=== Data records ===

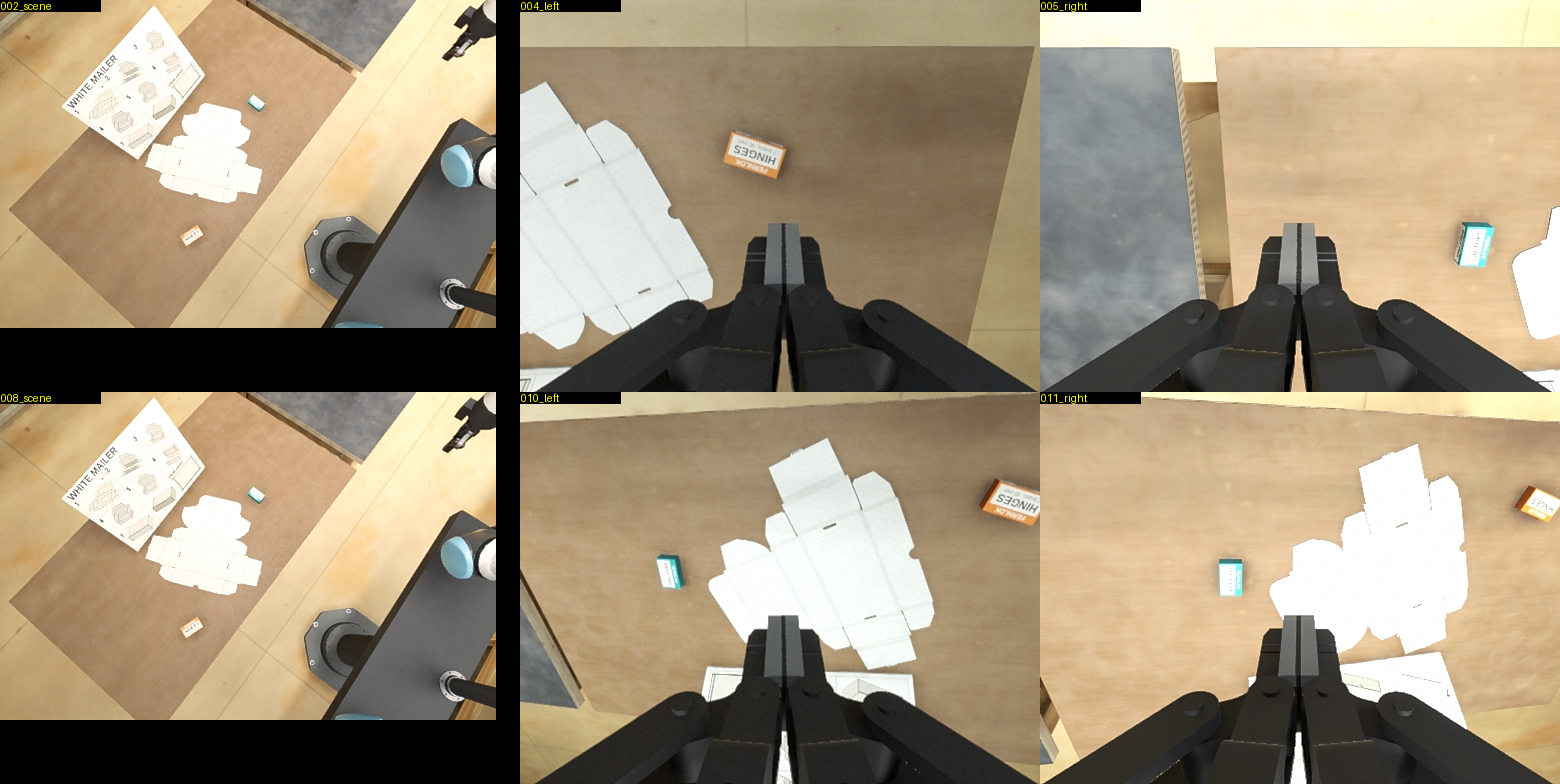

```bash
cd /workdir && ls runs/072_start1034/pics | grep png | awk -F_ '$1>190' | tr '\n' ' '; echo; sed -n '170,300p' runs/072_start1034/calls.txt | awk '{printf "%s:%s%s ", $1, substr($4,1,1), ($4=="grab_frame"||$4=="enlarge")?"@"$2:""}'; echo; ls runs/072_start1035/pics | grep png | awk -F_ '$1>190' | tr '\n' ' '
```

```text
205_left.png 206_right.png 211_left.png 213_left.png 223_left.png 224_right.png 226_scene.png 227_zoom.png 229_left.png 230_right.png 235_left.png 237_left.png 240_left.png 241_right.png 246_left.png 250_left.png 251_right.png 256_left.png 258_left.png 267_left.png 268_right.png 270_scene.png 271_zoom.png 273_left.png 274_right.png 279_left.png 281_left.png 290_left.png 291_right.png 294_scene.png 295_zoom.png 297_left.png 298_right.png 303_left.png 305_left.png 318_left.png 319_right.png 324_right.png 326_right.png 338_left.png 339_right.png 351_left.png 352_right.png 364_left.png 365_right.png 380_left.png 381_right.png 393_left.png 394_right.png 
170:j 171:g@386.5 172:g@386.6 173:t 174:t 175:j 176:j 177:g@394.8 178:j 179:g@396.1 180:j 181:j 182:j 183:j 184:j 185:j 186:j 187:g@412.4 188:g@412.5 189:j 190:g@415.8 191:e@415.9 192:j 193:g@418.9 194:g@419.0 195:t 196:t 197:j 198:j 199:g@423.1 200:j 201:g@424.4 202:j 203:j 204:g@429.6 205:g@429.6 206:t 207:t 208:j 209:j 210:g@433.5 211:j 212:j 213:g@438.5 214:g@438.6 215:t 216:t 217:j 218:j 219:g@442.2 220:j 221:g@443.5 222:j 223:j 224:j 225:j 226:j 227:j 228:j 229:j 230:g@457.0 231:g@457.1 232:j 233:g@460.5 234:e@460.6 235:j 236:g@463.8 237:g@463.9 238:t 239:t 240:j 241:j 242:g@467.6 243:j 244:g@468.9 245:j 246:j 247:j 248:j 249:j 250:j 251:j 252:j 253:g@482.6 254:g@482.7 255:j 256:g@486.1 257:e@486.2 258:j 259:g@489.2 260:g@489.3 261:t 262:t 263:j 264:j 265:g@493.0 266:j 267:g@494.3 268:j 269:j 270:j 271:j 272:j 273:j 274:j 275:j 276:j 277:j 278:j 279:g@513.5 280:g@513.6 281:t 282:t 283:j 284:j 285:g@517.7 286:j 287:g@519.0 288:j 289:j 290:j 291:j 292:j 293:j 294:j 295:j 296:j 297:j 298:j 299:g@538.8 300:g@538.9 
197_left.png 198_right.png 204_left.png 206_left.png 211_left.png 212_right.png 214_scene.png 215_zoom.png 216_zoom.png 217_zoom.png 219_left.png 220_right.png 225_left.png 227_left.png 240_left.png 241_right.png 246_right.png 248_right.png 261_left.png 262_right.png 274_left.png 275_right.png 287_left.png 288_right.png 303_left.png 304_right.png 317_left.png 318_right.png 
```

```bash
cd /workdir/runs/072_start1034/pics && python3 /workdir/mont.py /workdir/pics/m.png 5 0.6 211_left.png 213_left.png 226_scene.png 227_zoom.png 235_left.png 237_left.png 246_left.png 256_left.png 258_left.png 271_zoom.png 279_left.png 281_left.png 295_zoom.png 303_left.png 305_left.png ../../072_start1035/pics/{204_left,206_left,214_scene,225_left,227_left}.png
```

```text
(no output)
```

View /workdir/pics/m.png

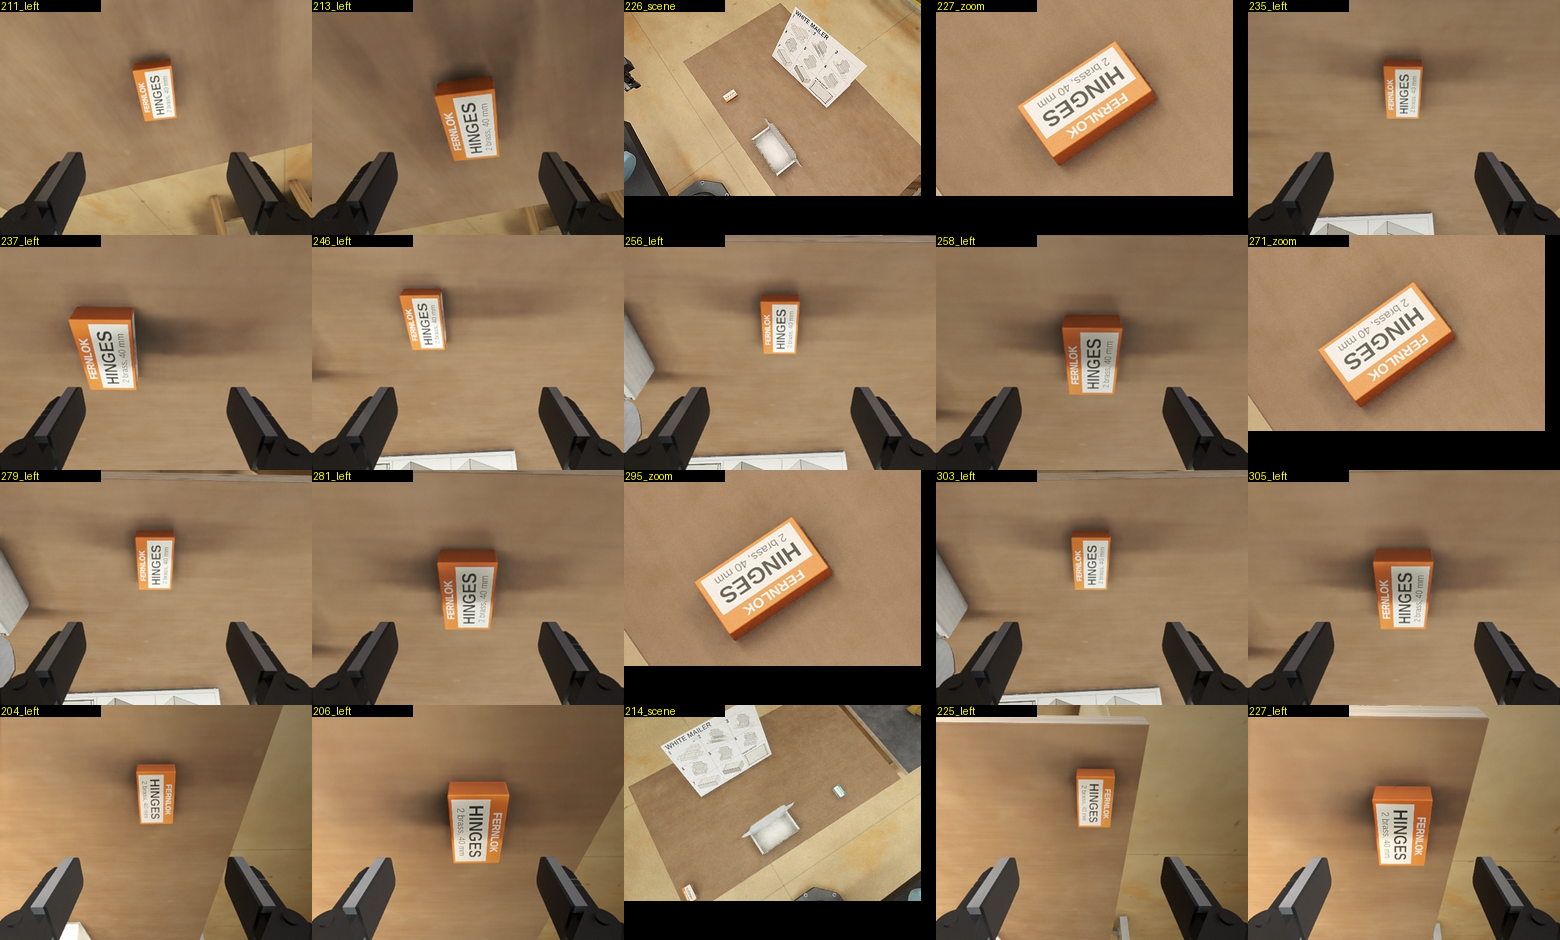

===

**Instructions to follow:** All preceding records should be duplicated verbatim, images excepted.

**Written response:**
```bash
cd /workdir && ls runs/072_start1034/pics | grep png | awk -F_ '$1>190' | tr '\n' ' '; echo; sed -n '170,300p' runs/072_start1034/calls.txt | awk '{printf "%s:%s%s ", $1, substr($4,1,1), ($4=="grab_frame"||$4=="enlarge")?"@"$2:""}'; echo; ls runs/072_start1035/pics | grep png | awk -F_ '$1>190' | tr '\n' ' '
```

```text
205_left.png 206_right.png 211_left.png 213_left.png 223_left.png 224_right.png 226_scene.png 227_zoom.png 229_left.png 230_right.png 235_left.png 237_left.png 240_left.png 241_right.png 246_left.png 250_left.png 251_right.png 256_left.png 258_left.png 267_left.png 268_right.png 270_scene.png 271_zoom.png 273_left.png 274_right.png 279_left.png 281_left.png 290_left.png 291_right.png 294_scene.png 295_zoom.png 297_left.png 298_right.png 303_left.png 305_left.png 318_left.png 319_right.png 324_right.png 326_right.png 338_left.png 339_right.png 351_left.png 352_right.png 364_left.png 365_right.png 380_left.png 381_right.png 393_left.png 394_right.png 
170:j 171:g@386.5 172:g@386.6 173:t 174:t 175:j 176:j 177:g@394.8 178:j 179:g@396.1 180:j 181:j 182:j 183:j 184:j 185:j 186:j 187:g@412.4 188:g@412.5 189:j 190:g@415.8 191:e@415.9 192:j 193:g@418.9 194:g@419.0 195:t 196:t 197:j 198:j 199:g@423.1 200:j 201:g@424.4 202:j 203:j 204:g@429.6 205:g@429.6 206:t 207:t 208:j 209:j 210:g@433.5 211:j 212:j 213:g@438.5 214:g@438.6 215:t 216:t 217:j 218:j 219:g@442.2 220:j 221:g@443.5 222:j 223:j 224:j 225:j 226:j 227:j 228:j 229:j 230:g@457.0 231:g@457.1 232:j 233:g@460.5 234:e@460.6 235:j 236:g@463.8 237:g@463.9 238:t 239:t 240:j 241:j 242:g@467.6 243:j 244:g@468.9 245:j 246:j 247:j 248:j 249:j 250:j 251:j 252:j 253:g@482.6 254:g@482.7 255:j 256:g@486.1 257:e@486.2 258:j 259:g@489.2 260:g@489.3 261:t 262:t 263:j 264:j 265:g@493.0 266:j 267:g@494.3 268:j 269:j 270:j 271:j 272:j 273:j 274:j 275:j 276:j 277:j 278:j 279:g@513.5 280:g@513.6 281:t 282:t 283:j 284:j 285:g@517.7 286:j 287:g@519.0 288:j 289:j 290:j 291:j 292:j 293:j 294:j 295:j 296:j 297:j 298:j 299:g@538.8 300:g@538.9 
197_left.png 198_right.png 204_left.png 206_left.png 211_left.png 212_right.png 214_scene.png 215_zoom.png 216_zoom.png 217_zoom.png 219_left.png 220_right.png 225_left.png 227_left.png 240_left.png 241_right.png 246_right.png 248_right.png 261_left.png 262_right.png 274_left.png 275_right.png 287_left.png 288_right.png 303_left.png 304_right.png 317_left.png 318_right.png 
```

```bash
cd /workdir/runs/072_start1034/pics && python3 /workdir/mont.py /workdir/pics/m.png 5 0.6 211_left.png 213_left.png 226_scene.png 227_zoom.png 235_left.png 237_left.png 246_left.png 256_left.png 258_left.png 271_zoom.png 279_left.png 281_left.png 295_zoom.png 303_left.png 305_left.png ../../072_start1035/pics/{204_left,206_left,214_scene,225_left,227_left}.png
```

```text
(no output)
```

View /workdir/pics/m.png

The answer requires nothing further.